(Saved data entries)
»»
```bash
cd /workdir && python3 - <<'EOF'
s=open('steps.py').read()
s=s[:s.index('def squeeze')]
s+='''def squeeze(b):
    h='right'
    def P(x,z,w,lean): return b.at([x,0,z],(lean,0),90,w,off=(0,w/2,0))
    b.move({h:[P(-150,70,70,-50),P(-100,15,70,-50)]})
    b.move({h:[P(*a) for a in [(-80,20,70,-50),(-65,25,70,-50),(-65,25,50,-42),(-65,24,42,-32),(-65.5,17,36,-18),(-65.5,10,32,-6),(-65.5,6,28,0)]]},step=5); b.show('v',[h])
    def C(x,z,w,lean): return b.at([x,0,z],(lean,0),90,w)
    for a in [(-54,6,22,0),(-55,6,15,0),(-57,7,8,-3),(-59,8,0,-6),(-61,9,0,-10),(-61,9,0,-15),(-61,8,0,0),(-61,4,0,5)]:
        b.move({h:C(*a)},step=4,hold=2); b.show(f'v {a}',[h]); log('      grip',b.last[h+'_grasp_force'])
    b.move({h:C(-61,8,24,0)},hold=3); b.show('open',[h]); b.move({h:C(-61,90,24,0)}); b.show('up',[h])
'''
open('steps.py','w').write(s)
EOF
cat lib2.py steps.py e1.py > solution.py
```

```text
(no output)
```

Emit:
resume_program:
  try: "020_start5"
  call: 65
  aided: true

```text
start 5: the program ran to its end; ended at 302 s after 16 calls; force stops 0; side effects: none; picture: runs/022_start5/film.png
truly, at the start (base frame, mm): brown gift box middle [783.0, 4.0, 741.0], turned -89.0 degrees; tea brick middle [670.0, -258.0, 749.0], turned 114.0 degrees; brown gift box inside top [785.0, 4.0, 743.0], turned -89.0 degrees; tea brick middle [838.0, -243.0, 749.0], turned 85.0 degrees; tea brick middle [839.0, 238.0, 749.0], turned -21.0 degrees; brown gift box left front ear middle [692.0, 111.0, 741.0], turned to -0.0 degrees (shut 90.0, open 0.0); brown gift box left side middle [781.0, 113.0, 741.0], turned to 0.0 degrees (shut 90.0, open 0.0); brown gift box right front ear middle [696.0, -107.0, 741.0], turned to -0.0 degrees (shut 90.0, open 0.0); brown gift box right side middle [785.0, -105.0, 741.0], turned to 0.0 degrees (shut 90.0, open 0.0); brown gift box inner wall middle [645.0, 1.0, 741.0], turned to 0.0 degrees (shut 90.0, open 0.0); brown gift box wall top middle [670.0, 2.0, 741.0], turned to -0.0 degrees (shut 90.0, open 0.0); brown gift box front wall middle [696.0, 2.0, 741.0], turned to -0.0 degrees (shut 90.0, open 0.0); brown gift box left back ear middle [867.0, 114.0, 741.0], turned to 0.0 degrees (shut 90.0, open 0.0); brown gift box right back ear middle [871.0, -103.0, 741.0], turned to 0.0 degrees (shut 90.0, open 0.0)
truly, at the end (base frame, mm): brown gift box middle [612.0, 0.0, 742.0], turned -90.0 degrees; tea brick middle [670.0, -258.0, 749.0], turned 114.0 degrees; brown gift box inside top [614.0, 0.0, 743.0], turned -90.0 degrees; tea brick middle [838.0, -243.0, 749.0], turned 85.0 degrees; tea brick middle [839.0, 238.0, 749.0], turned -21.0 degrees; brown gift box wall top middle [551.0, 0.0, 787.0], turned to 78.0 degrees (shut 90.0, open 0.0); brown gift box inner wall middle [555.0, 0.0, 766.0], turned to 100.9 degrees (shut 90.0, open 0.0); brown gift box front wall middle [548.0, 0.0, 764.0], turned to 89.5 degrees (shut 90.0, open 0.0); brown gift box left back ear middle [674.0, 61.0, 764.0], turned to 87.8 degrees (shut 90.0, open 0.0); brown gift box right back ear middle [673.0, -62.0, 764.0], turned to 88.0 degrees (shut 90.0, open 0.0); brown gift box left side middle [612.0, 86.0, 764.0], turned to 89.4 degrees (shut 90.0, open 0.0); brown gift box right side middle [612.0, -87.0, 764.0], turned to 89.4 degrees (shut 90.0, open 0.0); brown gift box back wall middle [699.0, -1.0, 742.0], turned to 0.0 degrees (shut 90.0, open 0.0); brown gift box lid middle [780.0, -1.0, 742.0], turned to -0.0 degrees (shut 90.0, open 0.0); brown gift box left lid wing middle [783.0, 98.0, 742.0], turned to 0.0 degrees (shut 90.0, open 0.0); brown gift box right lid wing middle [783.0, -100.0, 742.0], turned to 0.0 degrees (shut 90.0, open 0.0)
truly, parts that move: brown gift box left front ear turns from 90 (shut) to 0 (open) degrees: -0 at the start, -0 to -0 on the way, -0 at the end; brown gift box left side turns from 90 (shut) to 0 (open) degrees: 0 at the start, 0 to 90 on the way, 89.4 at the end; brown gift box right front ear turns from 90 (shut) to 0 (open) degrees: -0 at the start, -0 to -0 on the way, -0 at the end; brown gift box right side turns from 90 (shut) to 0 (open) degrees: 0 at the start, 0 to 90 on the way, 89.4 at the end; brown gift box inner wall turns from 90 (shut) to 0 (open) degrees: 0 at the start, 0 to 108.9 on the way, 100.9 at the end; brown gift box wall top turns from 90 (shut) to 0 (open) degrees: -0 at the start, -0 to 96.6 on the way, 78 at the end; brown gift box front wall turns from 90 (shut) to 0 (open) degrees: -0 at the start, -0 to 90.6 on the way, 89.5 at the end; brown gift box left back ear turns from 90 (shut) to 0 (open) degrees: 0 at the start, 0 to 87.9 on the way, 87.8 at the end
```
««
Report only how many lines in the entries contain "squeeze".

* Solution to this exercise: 2